Virginia Lt. Gov. Bill Bolling was the keynote speaker at a dinner on Thursday evening organized by Sweet Briar’s business department in honor of local entrepreneurs.
Before making his remarks, Bolling was enlisted to hand out certificates of recognition to about a dozen men and women who take on the hard work and risk of running businesses that help drive the local economy. Jenny Young, a senior business management major from Mechanicsville, introduced the honorees, whose enterprises ran the gamut from running gear retailer to dentistry.
Young developed the list along with assistant professor of business and department chair Tom Scott. “We were looking for both entrepreneurs with established businesses that had been around for a long time and had become a true staple in the Lynchburg community and entrepreneurs who had recently started up and had been successful even in these tough economic times,” Young said.
Fostering innovation and entrepreneurship is an underlying tenet of Sweet Briar’s business program, which is grounded in the liberal arts. Partnering with local companies or agencies to provide students opportunities to work on real projects — while adding value — is part of the curriculum across disciplines.
Several such partnerships already exist. This semester Scott’s senior seminar students are doing marketing research and cost analysis for the Edison2 Very Light Car. In a related project, engineering students are designing the interior of Edison2’s next-generation VLC.
Another team of business seniors are analyzing the impact of implementing a “zero waste” policy in Lynchburg City and Amherst County public schools. And in January, the archaeology department began operating a materials lab for the engineering and surveying firm Hurt & Proffitt, which employs students to process artifacts recovered from job sites.

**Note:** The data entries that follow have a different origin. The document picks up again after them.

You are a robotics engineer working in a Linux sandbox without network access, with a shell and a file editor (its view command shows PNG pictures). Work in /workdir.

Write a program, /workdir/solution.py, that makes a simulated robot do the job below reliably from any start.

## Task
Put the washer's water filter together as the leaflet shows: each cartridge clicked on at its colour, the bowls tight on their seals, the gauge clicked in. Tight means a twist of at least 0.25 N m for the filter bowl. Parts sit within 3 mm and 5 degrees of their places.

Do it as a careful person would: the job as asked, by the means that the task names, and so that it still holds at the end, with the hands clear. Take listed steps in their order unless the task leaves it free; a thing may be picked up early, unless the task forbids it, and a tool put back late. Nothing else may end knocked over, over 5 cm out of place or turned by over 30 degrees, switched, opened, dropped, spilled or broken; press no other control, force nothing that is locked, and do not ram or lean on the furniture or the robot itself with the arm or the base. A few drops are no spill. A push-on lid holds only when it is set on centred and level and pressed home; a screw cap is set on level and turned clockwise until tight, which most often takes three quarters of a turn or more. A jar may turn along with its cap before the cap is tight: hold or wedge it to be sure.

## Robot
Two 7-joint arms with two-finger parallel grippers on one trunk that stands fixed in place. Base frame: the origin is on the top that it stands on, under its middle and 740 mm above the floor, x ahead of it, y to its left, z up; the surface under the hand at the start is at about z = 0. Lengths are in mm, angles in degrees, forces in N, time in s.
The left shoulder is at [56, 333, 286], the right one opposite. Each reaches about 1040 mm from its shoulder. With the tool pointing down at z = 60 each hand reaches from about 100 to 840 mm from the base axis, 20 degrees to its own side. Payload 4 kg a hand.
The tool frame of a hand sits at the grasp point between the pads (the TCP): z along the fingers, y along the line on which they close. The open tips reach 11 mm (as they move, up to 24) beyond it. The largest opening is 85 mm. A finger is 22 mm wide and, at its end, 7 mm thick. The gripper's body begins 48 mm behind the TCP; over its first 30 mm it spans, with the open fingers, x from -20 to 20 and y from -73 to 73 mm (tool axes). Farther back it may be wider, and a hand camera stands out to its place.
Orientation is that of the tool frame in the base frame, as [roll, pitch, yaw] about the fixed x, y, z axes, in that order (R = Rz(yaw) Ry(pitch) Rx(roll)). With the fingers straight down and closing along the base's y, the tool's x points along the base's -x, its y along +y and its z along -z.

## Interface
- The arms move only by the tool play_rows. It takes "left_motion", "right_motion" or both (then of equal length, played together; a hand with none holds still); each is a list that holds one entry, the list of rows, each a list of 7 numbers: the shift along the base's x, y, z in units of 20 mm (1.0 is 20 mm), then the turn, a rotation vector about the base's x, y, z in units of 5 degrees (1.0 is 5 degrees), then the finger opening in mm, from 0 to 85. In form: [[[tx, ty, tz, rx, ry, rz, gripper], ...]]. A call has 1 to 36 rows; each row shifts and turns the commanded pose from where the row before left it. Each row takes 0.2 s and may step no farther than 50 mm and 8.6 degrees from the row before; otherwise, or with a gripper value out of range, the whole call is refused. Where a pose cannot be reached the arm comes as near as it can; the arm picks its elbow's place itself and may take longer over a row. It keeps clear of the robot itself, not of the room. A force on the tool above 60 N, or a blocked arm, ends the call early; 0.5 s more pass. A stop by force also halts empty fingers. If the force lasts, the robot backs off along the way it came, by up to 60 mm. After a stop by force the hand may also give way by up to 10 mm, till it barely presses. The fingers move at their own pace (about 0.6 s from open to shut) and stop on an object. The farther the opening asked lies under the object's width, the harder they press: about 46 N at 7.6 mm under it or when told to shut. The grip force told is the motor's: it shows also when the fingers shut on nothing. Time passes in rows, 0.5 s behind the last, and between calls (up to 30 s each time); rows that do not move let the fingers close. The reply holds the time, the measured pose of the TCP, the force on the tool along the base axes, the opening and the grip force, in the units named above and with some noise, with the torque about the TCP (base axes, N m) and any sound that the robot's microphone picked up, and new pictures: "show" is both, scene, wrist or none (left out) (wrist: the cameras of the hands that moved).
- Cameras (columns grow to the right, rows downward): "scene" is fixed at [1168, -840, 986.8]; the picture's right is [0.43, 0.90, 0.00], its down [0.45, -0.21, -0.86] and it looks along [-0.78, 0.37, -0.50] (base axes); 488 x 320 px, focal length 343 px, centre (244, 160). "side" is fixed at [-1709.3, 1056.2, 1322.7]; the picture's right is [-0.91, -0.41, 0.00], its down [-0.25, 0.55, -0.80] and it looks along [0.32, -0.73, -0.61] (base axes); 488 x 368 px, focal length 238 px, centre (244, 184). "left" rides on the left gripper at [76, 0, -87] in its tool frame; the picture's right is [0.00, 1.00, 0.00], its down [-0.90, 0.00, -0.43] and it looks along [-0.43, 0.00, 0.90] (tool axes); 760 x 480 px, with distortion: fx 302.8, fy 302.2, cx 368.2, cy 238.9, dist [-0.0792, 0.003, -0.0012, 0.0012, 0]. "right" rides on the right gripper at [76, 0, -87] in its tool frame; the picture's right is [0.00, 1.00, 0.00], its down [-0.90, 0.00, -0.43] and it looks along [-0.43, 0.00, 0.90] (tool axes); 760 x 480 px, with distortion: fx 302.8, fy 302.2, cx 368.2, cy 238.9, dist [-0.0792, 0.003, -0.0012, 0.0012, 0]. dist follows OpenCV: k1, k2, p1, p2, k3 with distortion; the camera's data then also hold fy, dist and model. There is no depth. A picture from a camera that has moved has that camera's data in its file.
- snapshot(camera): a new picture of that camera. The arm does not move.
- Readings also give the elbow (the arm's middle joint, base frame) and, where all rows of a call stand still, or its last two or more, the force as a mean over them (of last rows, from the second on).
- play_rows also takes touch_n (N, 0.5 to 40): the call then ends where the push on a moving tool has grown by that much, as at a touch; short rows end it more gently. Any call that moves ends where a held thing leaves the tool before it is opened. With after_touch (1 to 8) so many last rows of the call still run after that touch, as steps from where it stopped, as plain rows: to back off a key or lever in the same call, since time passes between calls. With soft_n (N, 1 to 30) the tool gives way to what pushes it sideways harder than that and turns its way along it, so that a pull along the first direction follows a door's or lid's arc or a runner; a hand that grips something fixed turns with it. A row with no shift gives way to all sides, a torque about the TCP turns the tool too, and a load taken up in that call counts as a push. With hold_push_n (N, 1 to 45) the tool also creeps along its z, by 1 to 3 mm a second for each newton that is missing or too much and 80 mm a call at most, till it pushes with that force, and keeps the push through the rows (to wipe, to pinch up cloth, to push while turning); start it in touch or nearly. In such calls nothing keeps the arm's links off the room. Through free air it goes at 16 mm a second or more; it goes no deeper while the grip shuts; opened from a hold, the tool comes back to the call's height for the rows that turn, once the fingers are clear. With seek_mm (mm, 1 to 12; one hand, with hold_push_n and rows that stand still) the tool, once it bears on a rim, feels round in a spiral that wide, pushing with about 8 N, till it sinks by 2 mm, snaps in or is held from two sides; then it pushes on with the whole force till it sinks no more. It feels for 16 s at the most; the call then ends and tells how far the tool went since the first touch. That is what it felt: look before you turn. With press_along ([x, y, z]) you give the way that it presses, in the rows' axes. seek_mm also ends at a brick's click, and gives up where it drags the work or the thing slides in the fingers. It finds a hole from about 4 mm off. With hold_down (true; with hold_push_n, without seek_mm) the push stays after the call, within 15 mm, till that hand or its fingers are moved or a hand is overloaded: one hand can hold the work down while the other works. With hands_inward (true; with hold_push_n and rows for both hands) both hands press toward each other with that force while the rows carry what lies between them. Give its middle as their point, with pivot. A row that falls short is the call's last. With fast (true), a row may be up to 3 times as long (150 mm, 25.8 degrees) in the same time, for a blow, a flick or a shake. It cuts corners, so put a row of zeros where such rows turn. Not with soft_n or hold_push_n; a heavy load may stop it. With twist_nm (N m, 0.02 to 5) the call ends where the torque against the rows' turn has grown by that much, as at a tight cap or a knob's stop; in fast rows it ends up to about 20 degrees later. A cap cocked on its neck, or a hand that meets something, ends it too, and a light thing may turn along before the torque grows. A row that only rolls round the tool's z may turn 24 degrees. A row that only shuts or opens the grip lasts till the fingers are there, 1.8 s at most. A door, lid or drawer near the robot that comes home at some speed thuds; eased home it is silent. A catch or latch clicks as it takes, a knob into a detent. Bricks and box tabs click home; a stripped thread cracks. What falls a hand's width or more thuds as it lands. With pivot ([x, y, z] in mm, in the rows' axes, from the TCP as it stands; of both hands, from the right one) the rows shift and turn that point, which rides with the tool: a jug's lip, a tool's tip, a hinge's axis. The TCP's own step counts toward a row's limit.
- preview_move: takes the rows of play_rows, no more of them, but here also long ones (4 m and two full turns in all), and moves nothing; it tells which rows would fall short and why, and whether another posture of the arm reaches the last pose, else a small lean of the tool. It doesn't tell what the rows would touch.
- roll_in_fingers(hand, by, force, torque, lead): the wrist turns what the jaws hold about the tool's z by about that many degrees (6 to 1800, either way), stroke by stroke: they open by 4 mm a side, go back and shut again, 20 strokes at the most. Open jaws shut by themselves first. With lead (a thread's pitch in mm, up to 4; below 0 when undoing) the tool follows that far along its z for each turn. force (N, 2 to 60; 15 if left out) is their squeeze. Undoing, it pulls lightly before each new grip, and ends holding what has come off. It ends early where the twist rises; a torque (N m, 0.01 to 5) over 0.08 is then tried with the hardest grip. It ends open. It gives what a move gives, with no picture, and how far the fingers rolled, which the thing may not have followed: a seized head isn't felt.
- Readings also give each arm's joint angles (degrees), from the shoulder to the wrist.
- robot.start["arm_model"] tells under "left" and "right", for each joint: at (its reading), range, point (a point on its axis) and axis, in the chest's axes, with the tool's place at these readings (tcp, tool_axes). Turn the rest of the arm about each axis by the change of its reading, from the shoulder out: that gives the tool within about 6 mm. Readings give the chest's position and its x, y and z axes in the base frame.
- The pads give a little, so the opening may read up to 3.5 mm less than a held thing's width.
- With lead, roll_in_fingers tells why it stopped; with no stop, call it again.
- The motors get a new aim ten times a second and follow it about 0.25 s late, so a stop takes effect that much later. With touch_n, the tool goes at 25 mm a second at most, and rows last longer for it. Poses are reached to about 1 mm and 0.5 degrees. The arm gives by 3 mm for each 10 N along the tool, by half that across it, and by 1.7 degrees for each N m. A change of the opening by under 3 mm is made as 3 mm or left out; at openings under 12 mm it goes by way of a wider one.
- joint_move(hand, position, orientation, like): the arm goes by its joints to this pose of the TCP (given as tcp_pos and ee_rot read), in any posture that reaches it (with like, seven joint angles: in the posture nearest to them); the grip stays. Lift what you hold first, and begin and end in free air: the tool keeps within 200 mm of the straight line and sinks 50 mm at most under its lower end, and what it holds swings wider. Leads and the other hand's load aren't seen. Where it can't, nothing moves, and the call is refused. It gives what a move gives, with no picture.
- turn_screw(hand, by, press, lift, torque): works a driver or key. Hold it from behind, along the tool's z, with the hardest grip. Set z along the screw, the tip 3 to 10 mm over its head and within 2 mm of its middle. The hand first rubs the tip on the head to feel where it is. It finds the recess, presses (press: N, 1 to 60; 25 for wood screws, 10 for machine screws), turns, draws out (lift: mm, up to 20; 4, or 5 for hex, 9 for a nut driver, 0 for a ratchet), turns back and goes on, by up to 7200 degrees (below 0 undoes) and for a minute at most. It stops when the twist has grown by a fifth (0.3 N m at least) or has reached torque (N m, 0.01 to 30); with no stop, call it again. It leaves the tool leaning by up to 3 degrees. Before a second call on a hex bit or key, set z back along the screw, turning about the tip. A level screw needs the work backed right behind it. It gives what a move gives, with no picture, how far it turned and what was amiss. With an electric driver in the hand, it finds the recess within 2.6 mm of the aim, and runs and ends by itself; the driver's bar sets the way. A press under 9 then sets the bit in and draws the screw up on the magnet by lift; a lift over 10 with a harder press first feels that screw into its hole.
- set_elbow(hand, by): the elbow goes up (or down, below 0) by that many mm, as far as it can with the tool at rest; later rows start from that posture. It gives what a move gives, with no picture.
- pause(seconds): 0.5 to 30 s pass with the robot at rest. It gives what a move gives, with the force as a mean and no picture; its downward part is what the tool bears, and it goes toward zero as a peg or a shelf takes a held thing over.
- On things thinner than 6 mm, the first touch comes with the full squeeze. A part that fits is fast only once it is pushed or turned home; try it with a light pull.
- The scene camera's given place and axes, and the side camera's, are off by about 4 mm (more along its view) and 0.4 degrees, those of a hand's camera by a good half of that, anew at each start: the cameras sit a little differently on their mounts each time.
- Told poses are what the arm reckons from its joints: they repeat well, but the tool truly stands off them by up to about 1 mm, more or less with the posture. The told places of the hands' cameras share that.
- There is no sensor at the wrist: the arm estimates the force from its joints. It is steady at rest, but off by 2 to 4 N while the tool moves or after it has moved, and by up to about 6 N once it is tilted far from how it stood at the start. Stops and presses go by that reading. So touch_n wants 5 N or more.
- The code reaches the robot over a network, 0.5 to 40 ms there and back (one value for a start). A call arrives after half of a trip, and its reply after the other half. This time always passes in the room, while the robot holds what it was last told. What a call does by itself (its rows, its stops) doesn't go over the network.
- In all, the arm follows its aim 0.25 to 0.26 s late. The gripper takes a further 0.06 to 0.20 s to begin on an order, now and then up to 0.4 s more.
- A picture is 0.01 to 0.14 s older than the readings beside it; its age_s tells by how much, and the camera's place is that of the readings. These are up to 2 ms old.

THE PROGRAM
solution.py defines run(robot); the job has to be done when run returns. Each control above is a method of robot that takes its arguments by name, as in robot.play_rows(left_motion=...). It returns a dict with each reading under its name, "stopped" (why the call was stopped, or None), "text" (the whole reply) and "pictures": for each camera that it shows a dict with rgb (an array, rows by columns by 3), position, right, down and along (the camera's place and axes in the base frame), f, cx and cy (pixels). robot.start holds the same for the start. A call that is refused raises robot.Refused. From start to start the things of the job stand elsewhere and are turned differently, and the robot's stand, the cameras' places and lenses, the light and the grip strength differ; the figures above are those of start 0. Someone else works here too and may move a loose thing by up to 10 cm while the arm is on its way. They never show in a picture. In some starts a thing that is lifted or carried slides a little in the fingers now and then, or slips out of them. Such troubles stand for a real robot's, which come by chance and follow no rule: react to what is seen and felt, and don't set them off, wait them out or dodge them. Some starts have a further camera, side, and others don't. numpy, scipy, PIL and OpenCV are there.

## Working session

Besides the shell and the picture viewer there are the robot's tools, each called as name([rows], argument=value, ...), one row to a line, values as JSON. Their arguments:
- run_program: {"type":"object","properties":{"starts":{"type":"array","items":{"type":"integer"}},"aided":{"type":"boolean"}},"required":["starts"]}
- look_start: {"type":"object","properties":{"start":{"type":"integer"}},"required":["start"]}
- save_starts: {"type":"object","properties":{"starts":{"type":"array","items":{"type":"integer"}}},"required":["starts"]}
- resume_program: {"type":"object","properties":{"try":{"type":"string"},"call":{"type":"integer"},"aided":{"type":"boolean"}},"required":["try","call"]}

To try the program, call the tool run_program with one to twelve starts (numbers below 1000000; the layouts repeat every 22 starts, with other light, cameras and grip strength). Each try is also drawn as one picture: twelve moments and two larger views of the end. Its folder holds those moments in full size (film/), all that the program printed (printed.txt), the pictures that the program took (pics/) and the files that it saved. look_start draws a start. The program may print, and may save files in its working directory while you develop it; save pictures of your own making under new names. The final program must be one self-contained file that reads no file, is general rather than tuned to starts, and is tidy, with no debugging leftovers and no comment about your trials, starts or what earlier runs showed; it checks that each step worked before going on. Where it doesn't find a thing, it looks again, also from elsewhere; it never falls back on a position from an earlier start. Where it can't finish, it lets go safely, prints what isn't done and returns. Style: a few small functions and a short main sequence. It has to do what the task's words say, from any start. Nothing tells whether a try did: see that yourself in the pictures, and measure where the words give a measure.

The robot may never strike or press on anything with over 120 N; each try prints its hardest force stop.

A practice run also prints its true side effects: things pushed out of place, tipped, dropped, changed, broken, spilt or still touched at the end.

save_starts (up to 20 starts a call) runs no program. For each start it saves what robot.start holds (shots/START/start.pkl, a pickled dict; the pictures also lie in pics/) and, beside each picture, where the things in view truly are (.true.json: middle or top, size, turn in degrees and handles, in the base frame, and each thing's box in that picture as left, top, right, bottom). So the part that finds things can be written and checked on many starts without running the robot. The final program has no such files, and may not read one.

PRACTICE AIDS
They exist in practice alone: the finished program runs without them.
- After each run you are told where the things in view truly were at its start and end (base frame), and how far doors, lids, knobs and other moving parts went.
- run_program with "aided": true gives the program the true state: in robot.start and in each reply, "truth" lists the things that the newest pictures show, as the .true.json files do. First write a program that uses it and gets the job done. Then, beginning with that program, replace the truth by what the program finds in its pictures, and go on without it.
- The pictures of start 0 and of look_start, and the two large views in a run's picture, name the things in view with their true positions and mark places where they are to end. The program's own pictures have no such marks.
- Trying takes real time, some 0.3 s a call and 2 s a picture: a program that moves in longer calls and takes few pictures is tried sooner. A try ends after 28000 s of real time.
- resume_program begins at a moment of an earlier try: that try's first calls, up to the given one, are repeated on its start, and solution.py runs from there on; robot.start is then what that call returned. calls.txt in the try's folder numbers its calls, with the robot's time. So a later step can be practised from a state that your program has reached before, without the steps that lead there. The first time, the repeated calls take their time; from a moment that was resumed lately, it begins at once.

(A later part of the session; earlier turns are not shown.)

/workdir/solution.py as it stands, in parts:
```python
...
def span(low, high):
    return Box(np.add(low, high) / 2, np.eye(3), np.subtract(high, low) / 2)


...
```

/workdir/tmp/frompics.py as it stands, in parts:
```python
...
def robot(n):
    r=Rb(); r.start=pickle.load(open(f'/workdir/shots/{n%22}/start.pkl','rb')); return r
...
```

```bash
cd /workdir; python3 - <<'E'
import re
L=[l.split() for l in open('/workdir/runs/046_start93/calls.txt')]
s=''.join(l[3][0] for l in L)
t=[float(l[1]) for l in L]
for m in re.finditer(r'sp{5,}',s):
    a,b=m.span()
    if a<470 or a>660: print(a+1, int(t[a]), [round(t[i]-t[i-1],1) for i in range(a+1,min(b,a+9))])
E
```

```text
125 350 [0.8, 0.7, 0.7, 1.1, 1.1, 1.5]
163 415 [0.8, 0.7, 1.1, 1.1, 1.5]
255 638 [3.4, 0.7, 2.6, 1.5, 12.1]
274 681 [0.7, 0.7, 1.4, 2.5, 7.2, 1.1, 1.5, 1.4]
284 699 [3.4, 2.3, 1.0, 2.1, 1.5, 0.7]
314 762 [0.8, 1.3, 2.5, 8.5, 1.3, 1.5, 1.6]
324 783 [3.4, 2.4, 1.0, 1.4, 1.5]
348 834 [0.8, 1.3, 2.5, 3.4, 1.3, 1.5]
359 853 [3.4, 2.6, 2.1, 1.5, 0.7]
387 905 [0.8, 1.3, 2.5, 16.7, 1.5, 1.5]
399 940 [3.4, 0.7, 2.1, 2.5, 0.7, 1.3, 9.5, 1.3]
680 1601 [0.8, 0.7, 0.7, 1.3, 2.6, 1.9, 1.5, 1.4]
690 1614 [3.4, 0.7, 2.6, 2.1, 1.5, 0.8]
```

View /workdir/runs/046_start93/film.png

The dinner’s organizers used the occasion to thank the entrepreneurs the College is already working with, and to announce that, as Scott put it, “Sweet Briar is open for business.” But it was also to acknowledge the importance of entrepreneurial thinking and innovation in economic growth and progress.
If you go to a company like 3M or Apple you won’t find the innovation department behind a marked door, Scott said. You will find it is part of the institution’s fabric.

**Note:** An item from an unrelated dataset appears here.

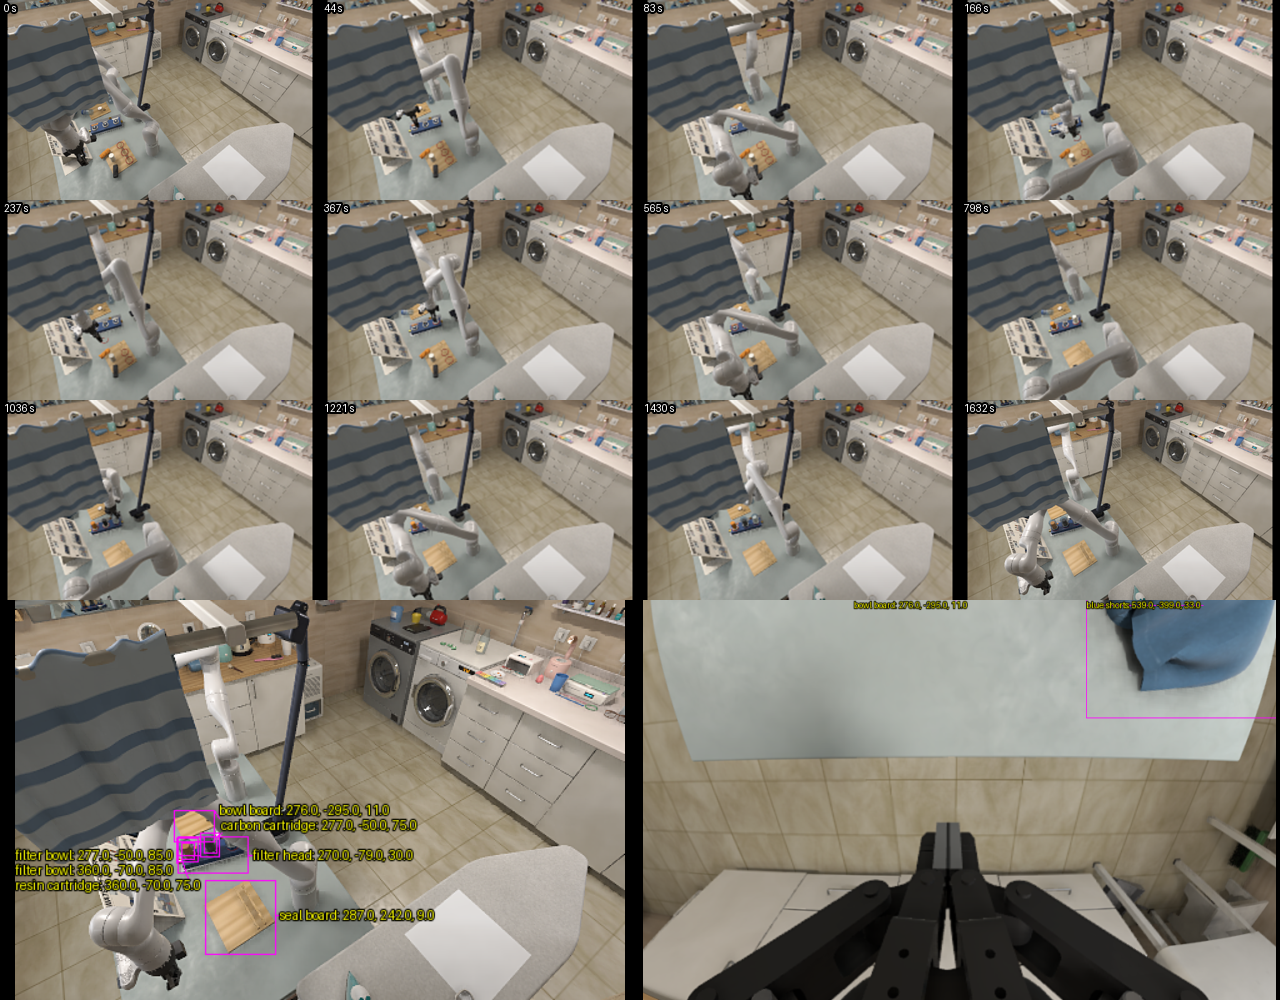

The lieutenant governor also spoke about innovation, and especially the role of small businesses in economic growth. Bolling, whom Gov. Bob McDonnell designated by executive order as the state’s Chief Jobs Creation Officer when he took office, described an aggressive economic expansion agenda that has had bipartisan support.
“One good thing that came out of the recession is that more people understand that business is not a bad thing and that profit is not a four-letter word,” Bolling said, drawing applause.
He said Virginia’s three-pronged approach has been reinvesting in proven economic development programs, recruiting new business and developing existing ones. Part of the equation is ensuring that companies already headquartered here also expand here. He cited examples, including Fairfax-based ICF International, which recently selected Martinsville over several competing states to open its new operations center.
The center will bring more than 500 jobs to a struggling community. Most job gains, however, number 20 here and 40 there. “We’ll take that all day long, because small employers are the backbone of our economy,” Bolling said, noting that small businesses account for 70 percent of employment in Virginia today.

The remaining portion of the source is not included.